Talvez seja uma coisa só de São Paulo, talvez não. Ainda assim, eu me lembro, pequeno, de como as pessoas tinham menos medo de sair à rua, de falar com estranhos com os dois olhos bem abertos, e se indignar com a truculência.

Pessoalmente – muito por causa das minhas convicções filosóficas humanistas e ateístas – considero aterradora (e me sinto relativamente sozinho nesse sentimento) a passividade com que as pessoas assistem à violência atualmente. Parece que hoje está faltando uma palavra mais forte no léxico pra usar no lugar de barbárie.

Sobre o caso da USP especificamente, não vou opinar, porque sou um alheio eterno, mas tenho a impressão de que transferir para a PM todo o fardo da desgraça também não é muito razoável.

Um soldado da PM é um sujeito que vem de uma realidade não tão amigável quanto a dos nossos colegas uspianos, ganha pouco mais de 1.000 reais por mês pra sustentar uma família maior (estatisticamente falando) que a da maioria do pessoal da manifestação, enfrenta uma concorrência fodida pra estar onde está, pra fazer um serviço que quase sempre põe sua integridade em risco e não tem discriocionariedade administrativa (como a polícia civil ou federal), ou seja, apenas tem o dever de cumprir ordens (judicial ou de superior).

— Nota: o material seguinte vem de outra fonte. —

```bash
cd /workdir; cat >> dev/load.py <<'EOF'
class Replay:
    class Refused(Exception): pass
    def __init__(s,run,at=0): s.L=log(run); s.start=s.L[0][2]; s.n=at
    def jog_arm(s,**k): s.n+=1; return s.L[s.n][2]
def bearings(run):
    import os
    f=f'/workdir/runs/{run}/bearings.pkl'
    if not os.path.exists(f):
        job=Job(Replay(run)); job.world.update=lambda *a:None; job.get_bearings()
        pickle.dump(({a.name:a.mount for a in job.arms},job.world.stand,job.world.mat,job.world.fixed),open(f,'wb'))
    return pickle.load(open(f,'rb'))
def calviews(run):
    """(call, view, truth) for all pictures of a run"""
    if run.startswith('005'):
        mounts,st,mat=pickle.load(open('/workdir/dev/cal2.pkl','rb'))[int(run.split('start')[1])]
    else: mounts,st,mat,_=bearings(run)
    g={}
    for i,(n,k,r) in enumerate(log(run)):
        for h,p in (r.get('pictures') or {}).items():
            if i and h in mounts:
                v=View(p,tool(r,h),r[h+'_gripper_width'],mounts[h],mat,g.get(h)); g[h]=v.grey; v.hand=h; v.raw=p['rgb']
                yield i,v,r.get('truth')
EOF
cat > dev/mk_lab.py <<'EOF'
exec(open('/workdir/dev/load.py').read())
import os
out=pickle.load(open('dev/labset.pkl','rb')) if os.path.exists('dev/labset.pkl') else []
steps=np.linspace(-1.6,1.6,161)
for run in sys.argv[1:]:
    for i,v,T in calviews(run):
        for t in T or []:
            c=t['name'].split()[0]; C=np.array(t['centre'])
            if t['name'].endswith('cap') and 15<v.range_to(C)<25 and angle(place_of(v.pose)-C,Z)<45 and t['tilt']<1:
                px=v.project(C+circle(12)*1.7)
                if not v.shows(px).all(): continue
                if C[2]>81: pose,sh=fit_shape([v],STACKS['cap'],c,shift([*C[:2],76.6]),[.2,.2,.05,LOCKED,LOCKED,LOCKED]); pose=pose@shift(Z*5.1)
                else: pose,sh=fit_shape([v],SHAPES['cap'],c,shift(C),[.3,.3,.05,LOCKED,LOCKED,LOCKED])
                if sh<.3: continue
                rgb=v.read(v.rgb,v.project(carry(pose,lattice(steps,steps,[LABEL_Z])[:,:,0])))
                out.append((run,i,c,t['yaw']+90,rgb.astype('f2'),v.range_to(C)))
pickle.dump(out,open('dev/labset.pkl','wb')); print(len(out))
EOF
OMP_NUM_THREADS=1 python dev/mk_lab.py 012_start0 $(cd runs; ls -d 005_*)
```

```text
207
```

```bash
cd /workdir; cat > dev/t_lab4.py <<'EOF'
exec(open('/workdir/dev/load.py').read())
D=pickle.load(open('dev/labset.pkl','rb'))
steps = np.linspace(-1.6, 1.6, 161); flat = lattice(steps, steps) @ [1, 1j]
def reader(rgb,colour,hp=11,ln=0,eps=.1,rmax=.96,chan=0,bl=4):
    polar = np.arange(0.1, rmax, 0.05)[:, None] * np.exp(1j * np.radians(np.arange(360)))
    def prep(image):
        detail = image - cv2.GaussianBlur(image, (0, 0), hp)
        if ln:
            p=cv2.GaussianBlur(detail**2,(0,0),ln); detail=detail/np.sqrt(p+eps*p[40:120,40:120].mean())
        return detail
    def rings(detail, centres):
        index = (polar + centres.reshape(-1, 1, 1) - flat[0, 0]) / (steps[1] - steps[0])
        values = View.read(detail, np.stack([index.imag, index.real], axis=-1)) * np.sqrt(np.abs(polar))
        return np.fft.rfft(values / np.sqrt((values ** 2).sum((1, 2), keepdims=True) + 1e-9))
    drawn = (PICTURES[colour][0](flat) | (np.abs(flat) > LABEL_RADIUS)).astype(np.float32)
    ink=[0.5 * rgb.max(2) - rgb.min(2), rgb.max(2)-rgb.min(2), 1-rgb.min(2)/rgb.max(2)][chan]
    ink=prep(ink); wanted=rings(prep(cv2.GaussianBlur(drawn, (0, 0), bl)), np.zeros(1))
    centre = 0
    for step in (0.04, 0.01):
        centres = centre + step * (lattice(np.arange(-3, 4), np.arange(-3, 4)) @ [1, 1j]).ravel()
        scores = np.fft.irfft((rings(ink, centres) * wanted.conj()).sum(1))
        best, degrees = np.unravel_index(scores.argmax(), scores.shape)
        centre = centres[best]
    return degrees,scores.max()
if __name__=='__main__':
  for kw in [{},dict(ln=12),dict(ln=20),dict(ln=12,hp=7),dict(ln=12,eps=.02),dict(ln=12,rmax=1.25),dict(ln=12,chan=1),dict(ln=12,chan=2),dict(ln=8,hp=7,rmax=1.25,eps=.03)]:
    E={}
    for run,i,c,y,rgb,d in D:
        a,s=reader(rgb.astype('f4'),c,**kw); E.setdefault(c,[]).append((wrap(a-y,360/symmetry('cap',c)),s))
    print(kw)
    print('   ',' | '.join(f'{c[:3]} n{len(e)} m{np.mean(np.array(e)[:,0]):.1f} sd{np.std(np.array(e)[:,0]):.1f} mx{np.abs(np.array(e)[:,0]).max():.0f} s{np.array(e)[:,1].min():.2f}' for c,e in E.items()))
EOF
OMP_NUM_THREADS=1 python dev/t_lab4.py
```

Não gosto da idéia de parecer advogado do diabo, até porque você sabe que eu jamais poderia concordar com essa postura que a PM freqüentemente adota quando desafiada, mas quando se grita “PM assassina!”, o melhor que se consegue é inflamar mais o ódio generalizado, reacender uma luta de classes despercebida e deixar impunes os verdadeiros responsáveis por alimentar essa infra-estrutura pública de selvageria.”